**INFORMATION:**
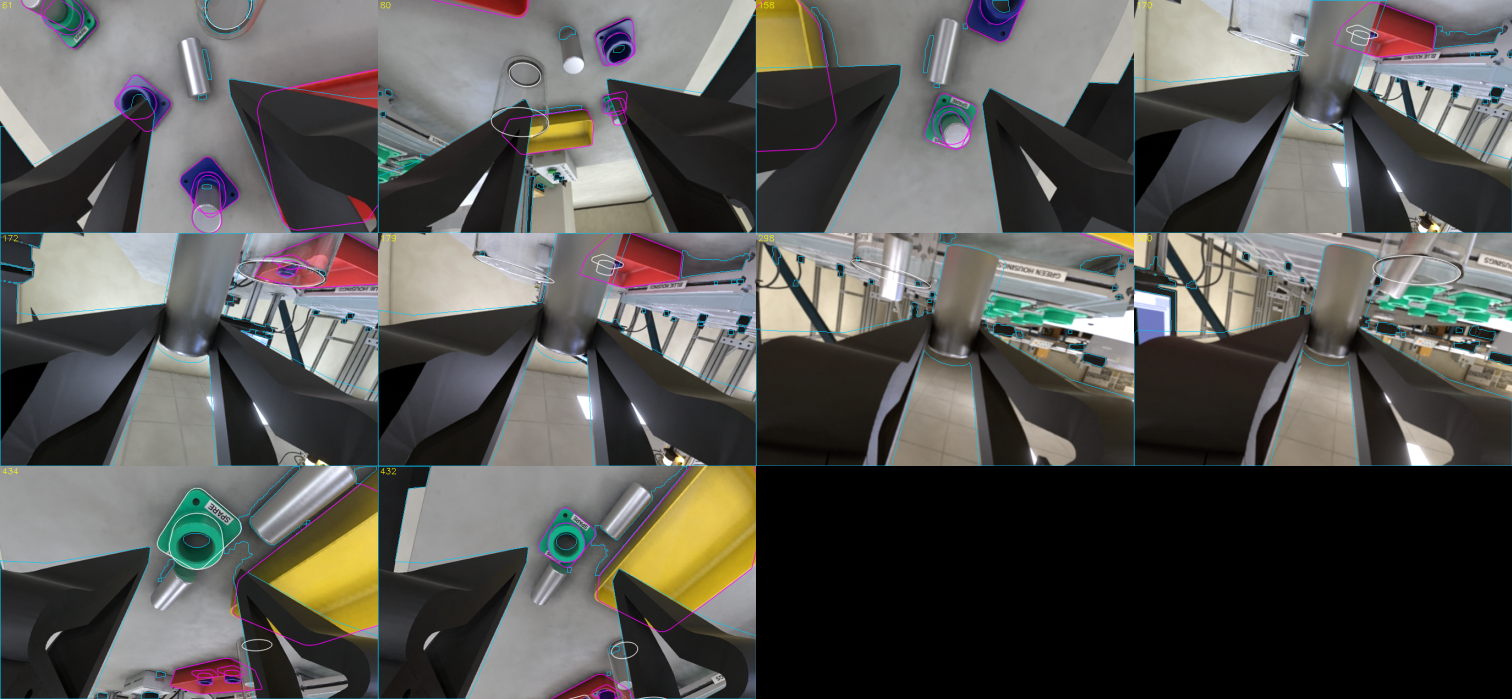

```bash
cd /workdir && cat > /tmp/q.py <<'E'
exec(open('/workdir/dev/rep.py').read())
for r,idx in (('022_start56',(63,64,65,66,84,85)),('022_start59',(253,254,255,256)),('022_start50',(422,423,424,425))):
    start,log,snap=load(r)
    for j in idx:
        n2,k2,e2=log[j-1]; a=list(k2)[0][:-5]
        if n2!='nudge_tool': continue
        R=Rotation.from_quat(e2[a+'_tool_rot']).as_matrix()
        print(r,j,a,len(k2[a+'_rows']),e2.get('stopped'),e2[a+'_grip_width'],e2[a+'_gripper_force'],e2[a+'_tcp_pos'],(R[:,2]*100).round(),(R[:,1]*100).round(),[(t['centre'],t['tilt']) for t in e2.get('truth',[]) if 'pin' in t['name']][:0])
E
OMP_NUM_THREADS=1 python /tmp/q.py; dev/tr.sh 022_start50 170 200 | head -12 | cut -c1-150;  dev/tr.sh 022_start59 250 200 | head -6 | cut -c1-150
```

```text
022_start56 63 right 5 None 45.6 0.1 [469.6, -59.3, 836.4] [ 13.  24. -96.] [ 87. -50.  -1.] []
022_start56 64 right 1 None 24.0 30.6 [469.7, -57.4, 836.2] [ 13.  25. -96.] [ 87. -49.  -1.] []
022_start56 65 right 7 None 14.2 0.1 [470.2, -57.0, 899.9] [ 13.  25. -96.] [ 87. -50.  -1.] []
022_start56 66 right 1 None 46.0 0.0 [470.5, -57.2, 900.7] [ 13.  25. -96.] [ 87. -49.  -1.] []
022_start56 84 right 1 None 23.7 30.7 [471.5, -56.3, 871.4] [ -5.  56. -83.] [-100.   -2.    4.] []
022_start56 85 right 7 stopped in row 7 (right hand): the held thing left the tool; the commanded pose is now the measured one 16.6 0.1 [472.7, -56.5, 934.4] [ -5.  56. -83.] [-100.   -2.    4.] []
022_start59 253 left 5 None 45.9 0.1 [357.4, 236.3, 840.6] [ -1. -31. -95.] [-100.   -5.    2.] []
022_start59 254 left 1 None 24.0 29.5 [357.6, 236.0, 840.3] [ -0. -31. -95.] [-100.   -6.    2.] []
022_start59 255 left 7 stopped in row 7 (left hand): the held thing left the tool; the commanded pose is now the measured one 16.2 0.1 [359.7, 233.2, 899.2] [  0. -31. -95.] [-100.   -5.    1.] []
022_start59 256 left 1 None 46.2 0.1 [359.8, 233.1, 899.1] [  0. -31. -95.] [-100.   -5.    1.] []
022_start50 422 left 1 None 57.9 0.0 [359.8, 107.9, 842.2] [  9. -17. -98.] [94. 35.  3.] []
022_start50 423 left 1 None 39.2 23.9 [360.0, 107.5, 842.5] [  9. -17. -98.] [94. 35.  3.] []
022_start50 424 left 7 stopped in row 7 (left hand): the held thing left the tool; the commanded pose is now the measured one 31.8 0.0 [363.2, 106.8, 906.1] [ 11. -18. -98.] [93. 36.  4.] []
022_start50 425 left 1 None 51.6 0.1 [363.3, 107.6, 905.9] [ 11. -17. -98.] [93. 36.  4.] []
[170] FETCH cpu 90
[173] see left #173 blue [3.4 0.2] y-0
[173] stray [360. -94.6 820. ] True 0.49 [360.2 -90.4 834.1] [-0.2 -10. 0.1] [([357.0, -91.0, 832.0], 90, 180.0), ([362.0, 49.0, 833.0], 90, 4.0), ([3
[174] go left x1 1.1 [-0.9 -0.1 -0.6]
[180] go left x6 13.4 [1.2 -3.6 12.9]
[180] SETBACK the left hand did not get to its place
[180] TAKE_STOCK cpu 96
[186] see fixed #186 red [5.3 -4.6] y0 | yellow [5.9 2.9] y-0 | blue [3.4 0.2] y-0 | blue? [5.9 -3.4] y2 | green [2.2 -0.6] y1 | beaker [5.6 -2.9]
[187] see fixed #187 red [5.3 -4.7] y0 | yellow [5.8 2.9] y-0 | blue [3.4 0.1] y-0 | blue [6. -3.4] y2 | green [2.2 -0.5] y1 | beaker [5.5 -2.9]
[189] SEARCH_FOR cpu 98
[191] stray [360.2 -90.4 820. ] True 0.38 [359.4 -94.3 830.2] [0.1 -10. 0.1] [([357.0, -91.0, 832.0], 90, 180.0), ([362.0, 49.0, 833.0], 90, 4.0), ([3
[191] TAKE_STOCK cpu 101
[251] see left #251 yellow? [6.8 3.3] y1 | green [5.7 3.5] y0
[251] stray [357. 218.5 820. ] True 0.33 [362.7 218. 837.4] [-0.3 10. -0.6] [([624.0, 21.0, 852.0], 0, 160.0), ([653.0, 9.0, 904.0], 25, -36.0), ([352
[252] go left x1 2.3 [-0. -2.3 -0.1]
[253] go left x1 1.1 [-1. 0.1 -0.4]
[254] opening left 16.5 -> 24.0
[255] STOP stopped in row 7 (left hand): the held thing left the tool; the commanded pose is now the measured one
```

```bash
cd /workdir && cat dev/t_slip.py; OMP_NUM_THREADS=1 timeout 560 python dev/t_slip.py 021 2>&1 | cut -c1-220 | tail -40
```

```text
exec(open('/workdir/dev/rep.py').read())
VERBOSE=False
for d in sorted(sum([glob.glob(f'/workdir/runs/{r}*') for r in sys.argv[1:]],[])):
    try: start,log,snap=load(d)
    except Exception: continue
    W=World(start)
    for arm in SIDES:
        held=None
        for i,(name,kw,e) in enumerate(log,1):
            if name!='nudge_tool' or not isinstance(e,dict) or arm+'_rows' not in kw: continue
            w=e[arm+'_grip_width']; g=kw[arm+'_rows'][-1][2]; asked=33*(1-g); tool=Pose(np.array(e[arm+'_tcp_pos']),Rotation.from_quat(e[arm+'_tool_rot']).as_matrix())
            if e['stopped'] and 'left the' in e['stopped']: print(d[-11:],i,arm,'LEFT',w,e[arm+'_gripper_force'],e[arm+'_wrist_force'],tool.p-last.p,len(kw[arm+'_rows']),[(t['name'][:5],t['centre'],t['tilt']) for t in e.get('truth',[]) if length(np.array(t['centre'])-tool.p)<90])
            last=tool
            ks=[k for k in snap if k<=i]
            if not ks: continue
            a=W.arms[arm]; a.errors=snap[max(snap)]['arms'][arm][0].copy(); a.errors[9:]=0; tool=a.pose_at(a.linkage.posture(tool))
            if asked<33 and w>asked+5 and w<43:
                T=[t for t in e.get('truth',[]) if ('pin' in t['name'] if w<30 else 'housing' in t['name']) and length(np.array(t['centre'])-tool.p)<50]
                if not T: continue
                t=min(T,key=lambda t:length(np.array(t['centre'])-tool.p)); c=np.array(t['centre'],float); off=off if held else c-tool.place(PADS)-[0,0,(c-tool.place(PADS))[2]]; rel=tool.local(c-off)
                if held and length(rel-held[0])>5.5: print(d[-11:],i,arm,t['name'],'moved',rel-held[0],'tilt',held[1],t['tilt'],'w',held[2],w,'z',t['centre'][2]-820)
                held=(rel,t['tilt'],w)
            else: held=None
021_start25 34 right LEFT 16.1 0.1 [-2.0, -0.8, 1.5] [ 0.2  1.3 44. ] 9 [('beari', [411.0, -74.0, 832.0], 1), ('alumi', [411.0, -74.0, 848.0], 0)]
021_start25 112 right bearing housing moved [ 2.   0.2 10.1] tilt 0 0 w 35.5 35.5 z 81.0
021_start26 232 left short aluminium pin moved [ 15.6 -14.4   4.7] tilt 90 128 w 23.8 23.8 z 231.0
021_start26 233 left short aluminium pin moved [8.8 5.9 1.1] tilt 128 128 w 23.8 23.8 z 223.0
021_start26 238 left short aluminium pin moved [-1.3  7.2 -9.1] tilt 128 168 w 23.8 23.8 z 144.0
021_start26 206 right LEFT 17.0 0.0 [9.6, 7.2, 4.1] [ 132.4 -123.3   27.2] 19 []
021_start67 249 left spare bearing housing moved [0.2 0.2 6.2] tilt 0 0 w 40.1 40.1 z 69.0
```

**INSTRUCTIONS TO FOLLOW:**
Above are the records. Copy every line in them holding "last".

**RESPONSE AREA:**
            if e['stopped'] and 'left the' in e['stopped']: print(d[-11:],i,arm,'LEFT',w,e[arm+'_gripper_force'],e[arm+'_wrist_force'],tool.p-last.p,len(kw[arm+'_rows']),[(t['name'][:5],t['centre'],t['tilt']) for t in e.get('truth',[]) if length(np.array(t['centre'])-tool.p)<90])
            last=tool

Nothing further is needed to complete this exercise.